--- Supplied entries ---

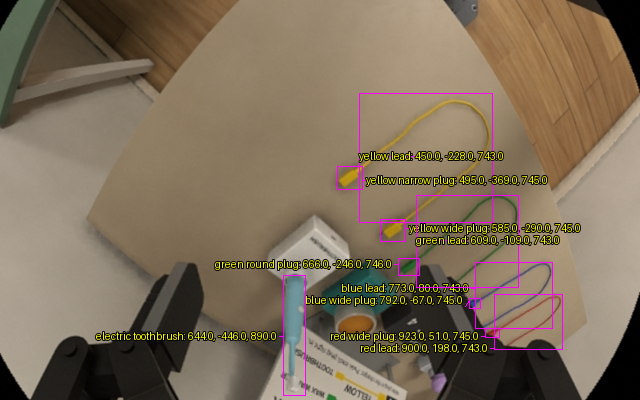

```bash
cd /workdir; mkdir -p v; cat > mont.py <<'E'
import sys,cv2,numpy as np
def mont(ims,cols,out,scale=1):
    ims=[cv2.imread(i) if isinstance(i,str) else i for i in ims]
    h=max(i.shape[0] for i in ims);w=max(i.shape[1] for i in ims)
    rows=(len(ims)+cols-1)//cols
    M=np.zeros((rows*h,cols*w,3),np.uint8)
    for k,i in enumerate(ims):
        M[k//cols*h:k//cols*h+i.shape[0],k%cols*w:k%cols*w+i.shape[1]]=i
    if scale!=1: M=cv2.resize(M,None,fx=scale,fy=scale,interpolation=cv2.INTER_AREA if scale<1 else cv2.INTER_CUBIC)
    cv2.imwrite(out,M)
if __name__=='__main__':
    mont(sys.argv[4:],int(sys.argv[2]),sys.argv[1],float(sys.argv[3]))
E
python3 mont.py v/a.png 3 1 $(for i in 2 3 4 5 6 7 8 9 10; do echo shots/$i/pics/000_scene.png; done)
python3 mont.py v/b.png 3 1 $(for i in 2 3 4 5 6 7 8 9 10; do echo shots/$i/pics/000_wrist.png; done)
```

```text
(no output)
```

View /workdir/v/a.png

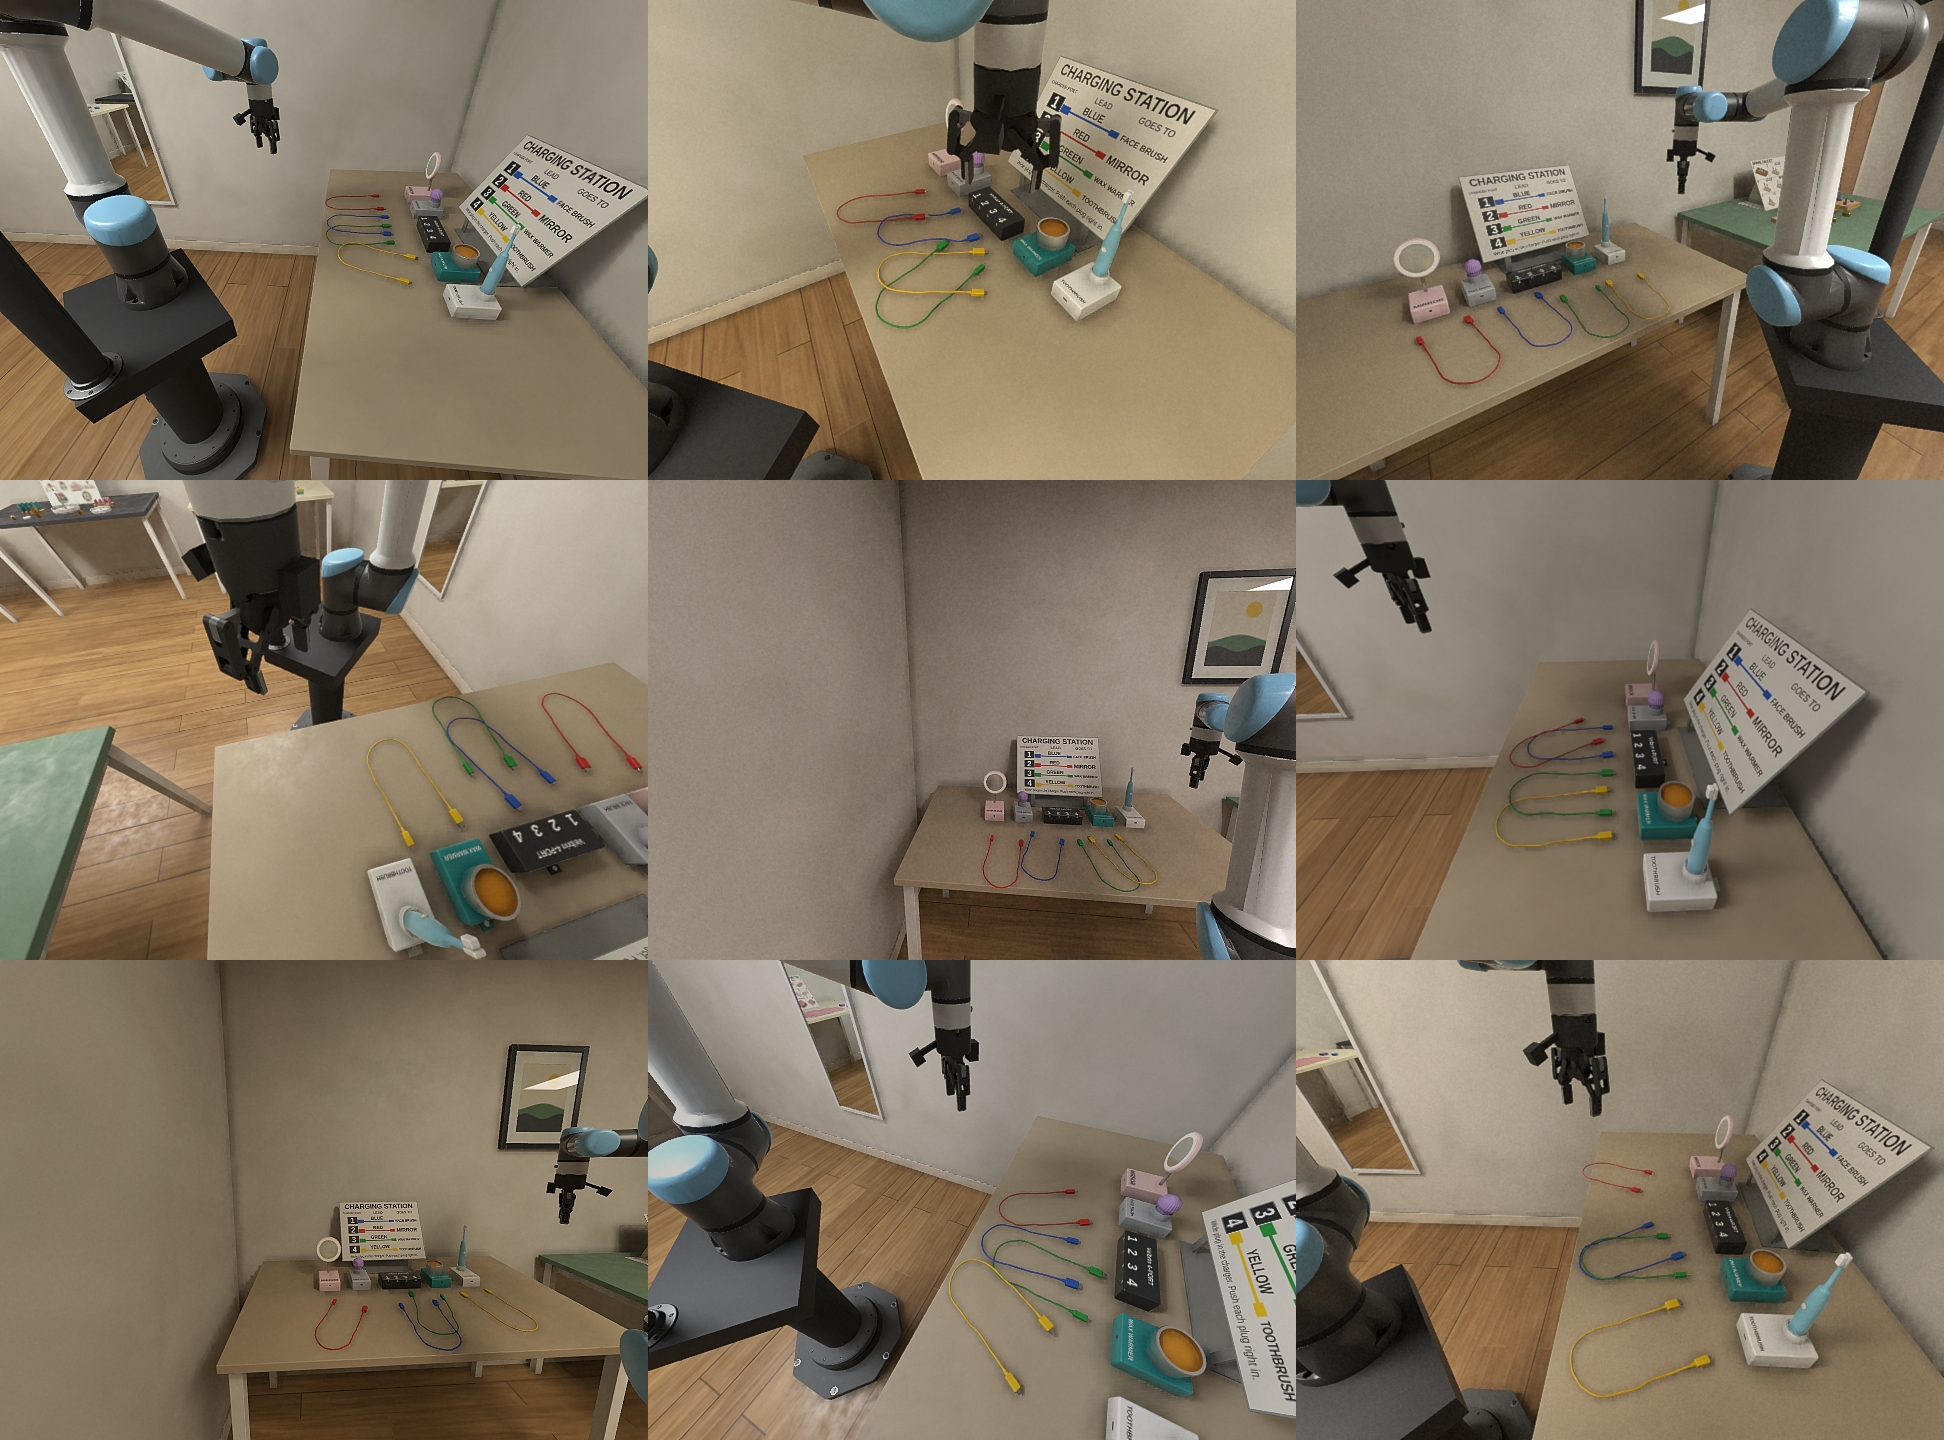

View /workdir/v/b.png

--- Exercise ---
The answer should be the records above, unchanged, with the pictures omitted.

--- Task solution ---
```bash
cd /workdir; mkdir -p v; cat > mont.py <<'E'
import sys,cv2,numpy as np
def mont(ims,cols,out,scale=1):
    ims=[cv2.imread(i) if isinstance(i,str) else i for i in ims]
    h=max(i.shape[0] for i in ims);w=max(i.shape[1] for i in ims)
    rows=(len(ims)+cols-1)//cols
    M=np.zeros((rows*h,cols*w,3),np.uint8)
    for k,i in enumerate(ims):
        M[k//cols*h:k//cols*h+i.shape[0],k%cols*w:k%cols*w+i.shape[1]]=i
    if scale!=1: M=cv2.resize(M,None,fx=scale,fy=scale,interpolation=cv2.INTER_AREA if scale<1 else cv2.INTER_CUBIC)
    cv2.imwrite(out,M)
if __name__=='__main__':
    mont(sys.argv[4:],int(sys.argv[2]),sys.argv[1],float(sys.argv[3]))
E
python3 mont.py v/a.png 3 1 $(for i in 2 3 4 5 6 7 8 9 10; do echo shots/$i/pics/000_scene.png; done)
python3 mont.py v/b.png 3 1 $(for i in 2 3 4 5 6 7 8 9 10; do echo shots/$i/pics/000_wrist.png; done)
```

```text
(no output)
```

View /workdir/v/a.png


View /workdir/v/b.png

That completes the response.